LLNL and collaborating institutions brought into operation the Precision Reactor Oscillation and Spectrum Experiment (PROSPECT), an antineutrino detector sited near a nuclear reactor to probe the possible existence of a new form of matter—sterile neutrinos. The great technical achievement of PROSPECT was developing detection technology that could preferentially select the extremely rare antineutrino interactions of interest with high efficiency, while simultaneously identifying and rejecting vastly more frequent background neutron interactions stemming from the nuclear reactor, which is the antineutrino source.

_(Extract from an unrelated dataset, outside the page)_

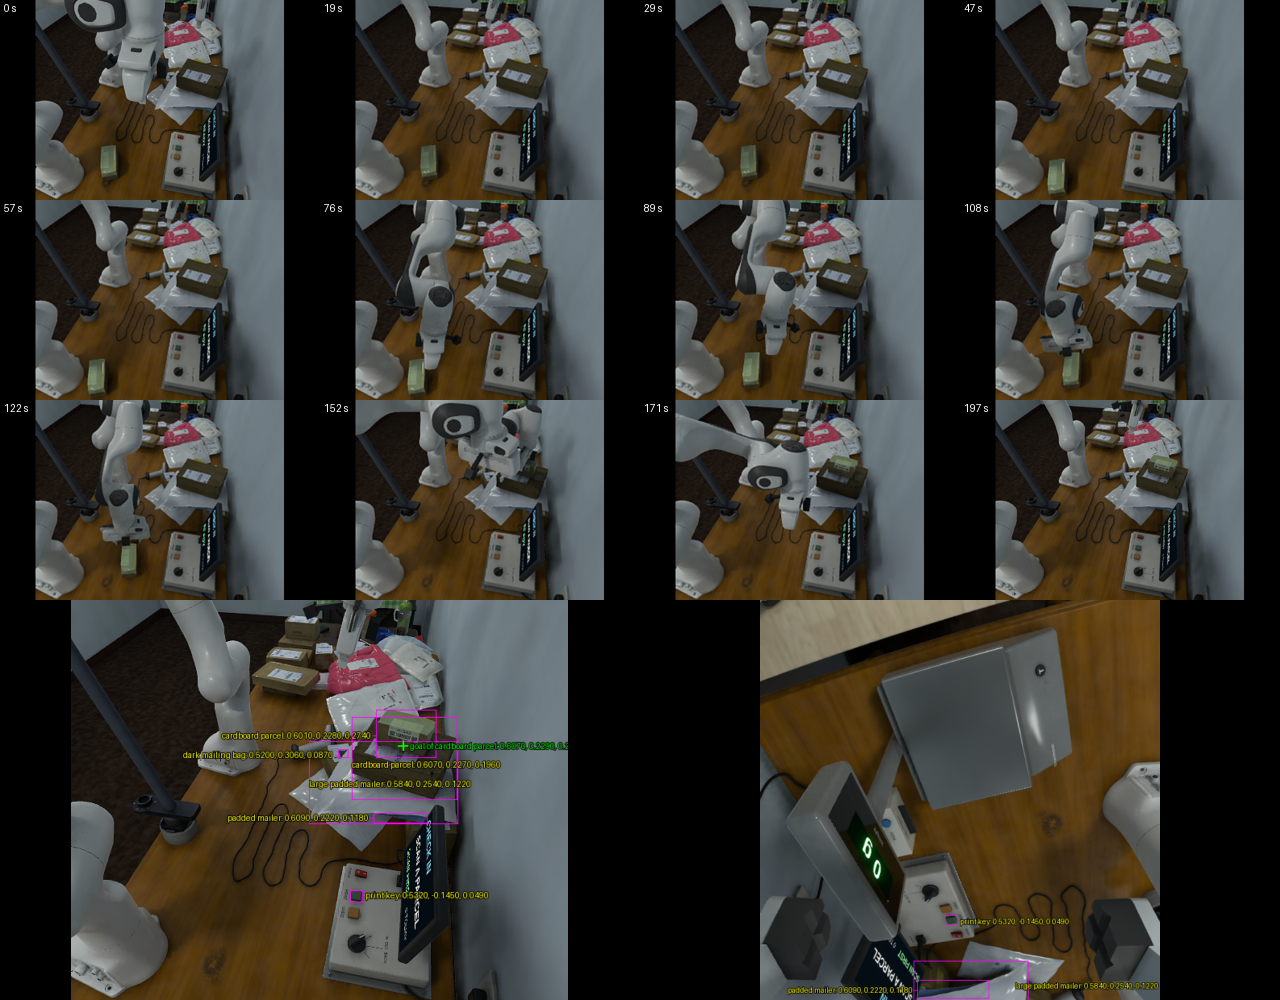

LLNL is benefiting the U.S. economy with innovative technologies and processes. In FY 2019, LLNL obtained 141 new patents, asserted 40 new copyrights, and licensed 14 new technologies. Licensing income for the year totaled approximately $5.6 million. LLNL had a highly successful year competing for DOE Technology Commercialization Fund grants. Altogether, Laboratory researchers will receive more than $6.2 million, which includes about $3.6 million in matching funds from industrial partners. The winners were: additively manufactured high-performance magnets; sorbents to remove carbon dioxide from mixed streams of gases; commercialized feedstocks for 3D printing energy products; instrumentation for realistic training of radiological response teams; and advanced technologies for subsurface imaging.
Livermore researchers captured four R&D 100 awards in 2019. This year's winners include: SPACK, a software-package management tool for HPC applications; IMPEDE®, a medical device that reduces blood flow to reduce health risks; SCR, a software package for HPC simulations to take advantage of hierarchical data storage systems; and the MC-15 Neutron Multiplicity Detector for quickly identifying and assessing nuclear threats. In addition, the Applied Biosystems'™ Axiom™ Microbiome Array (ABAMA), based on LLNL technology, is the most comprehensive microorganism detection platform built to date and won an Excellence in Technology Transfer Award from the Federal Laboratory Consortium.
When the Large Synoptic Survey Telescope (LSST) starts imaging the southern sky in 2023, it will take photographs using optical assemblies designed by Livermore researchers and built by Laboratory industrial partners. A key feature of the camera's optical assemblies is its three lenses. One is 1.57 meters (5.1 feet) in diameter—the world's largest high-performance optical lens (shown). LSST will take digital images of the entire visible southern sky twice each week, revealing unprecedented details of the universe and helping unravel some of its greatest mysteries.